11. [レビュー] CRISPR/Casゲノム編集技術によるHDRを介した精密な植物遺伝子ターゲッティングの現状と将来
[出典] Precise gene replacement in plants through CRISPR/Cas genome editing technology: current status and future perspectives. Li S, Xiao L. aBIOTECH. 2019-11-07
 中国農業科学院作物科学研究所の研究チームによるレビュー:CRISPR/Cas9 HDRによる植物遺伝子ターゲッティングの事例 (Table 1);ジェミニウイルス・レプリコンを介した修復用DNAテンプレート (DNA repair template, DRT)の供給向上の効果;CRISPR/Cas12a HDRによる植物遺伝子ターゲッティング;HDR過程の分子機構;HDR効率の改善など。

12. CRISPR-Cpf1による糸状菌Ashbya gossypiiのゲノム多重編集
[出典] Multiplex genomic edition in Ashbya gossypii using CRISPR-Cpf1. Jiménez A, Hoff B, Revuelta JL. bioRxiv. 2019-11-08.
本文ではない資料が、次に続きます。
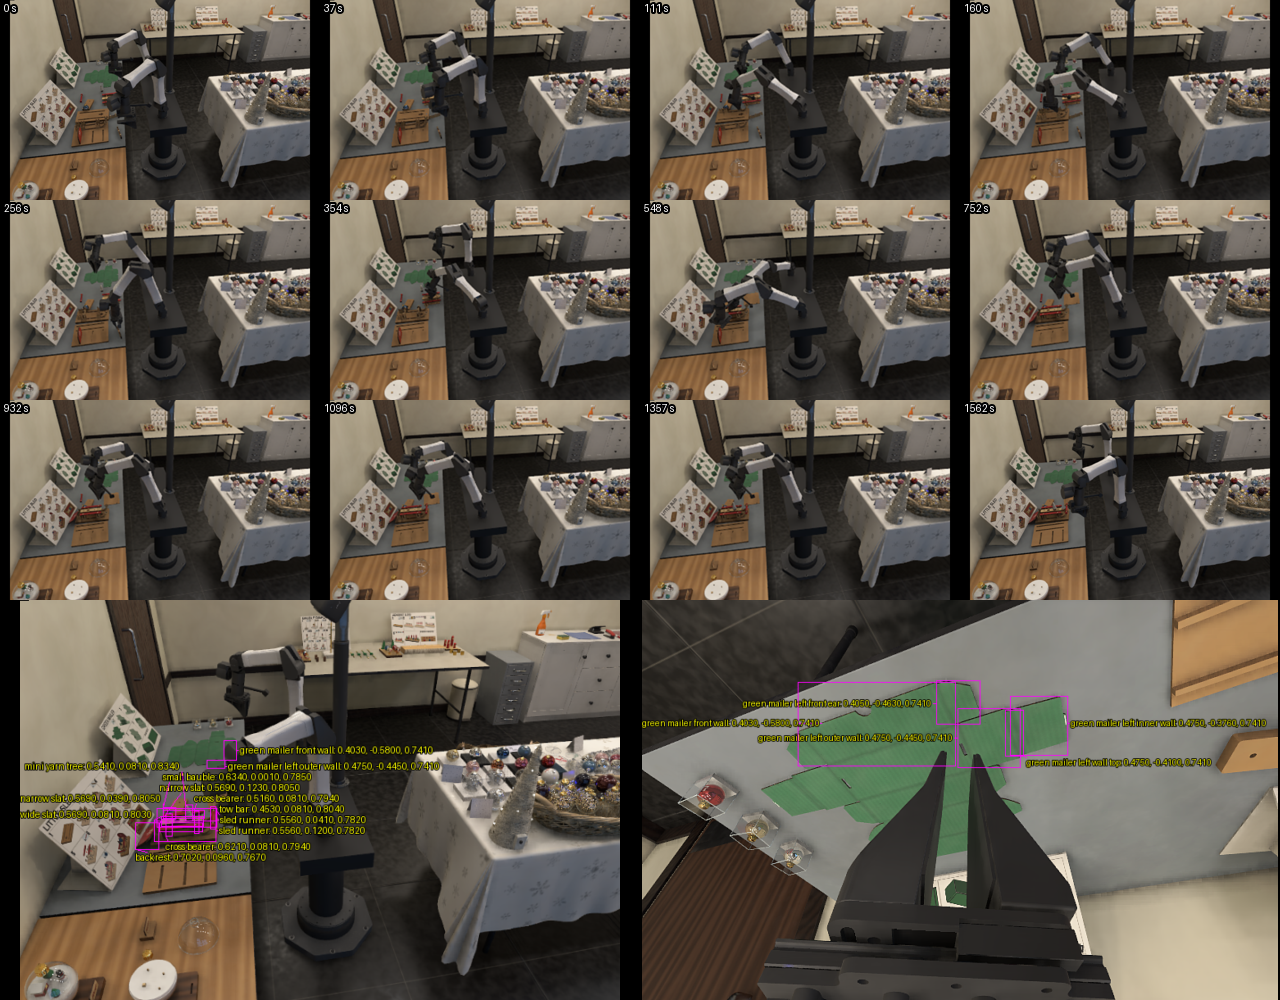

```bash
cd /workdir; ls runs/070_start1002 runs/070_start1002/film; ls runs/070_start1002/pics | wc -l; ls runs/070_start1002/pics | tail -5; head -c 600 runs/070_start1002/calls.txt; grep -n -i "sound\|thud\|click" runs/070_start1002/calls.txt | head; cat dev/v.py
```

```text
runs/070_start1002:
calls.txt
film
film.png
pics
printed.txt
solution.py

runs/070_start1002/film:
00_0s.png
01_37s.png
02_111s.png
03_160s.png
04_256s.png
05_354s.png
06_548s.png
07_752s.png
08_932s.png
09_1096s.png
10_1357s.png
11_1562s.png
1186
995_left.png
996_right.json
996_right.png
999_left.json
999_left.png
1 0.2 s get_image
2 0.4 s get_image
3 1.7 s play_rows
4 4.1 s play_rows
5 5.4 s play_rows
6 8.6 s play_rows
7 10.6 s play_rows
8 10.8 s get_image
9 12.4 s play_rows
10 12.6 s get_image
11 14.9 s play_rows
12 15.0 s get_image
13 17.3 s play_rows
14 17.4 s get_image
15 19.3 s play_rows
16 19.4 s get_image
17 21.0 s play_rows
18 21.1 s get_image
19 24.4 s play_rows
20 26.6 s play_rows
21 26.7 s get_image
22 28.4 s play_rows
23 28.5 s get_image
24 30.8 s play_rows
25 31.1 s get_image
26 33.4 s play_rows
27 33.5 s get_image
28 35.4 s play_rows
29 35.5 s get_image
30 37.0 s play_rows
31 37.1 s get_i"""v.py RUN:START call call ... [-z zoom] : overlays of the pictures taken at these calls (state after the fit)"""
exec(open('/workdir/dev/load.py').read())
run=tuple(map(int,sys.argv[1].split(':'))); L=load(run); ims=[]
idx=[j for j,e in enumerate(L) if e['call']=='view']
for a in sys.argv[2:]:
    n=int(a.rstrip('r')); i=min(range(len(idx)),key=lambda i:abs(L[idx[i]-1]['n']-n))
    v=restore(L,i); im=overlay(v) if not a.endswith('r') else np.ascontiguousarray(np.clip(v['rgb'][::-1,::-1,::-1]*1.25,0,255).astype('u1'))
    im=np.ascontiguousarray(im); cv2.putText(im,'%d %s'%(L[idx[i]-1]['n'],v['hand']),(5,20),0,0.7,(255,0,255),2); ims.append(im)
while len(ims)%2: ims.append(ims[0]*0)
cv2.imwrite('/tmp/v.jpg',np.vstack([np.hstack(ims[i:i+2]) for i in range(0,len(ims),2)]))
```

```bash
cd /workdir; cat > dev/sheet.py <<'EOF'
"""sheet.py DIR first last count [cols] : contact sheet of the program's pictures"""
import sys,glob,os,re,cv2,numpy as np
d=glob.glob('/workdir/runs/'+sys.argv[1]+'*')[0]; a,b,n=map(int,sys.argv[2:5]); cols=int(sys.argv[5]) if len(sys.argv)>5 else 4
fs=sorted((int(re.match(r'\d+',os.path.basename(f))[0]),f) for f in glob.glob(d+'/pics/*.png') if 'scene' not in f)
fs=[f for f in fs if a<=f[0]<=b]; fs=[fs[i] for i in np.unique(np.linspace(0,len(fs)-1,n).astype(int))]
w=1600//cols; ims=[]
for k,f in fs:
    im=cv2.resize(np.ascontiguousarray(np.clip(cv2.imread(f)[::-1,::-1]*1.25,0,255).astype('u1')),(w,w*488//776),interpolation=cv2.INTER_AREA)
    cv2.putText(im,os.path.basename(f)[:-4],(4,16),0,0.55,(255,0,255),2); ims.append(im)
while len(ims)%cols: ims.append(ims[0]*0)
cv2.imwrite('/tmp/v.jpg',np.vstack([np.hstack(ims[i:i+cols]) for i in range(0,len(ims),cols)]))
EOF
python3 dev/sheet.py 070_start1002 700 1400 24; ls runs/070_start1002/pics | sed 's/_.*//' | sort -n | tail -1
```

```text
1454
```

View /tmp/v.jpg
 University of Salamanca (スペイン)とWhite Biotechnology Research (ドイツ)の研究グループが、PAM (5'-NGG-3')を認識するCas9に替えてTリッチなPAM (5’-TTTN-3’) を認識するLachnospiraceae bacterium Cpf1 (Cas12a)とドナーDNA (dDNA)を利用してAshbya gossypii (Eremothecium gossypii) の5種類の栄養要求性マーカ遺伝子それぞれへの大規模な欠失誘導を実現した。続いて、Cpf1にcrRNAアレイとdDNAアレイを組み合わせて、4種類までの遺伝子の同時編集が可能なことを示した。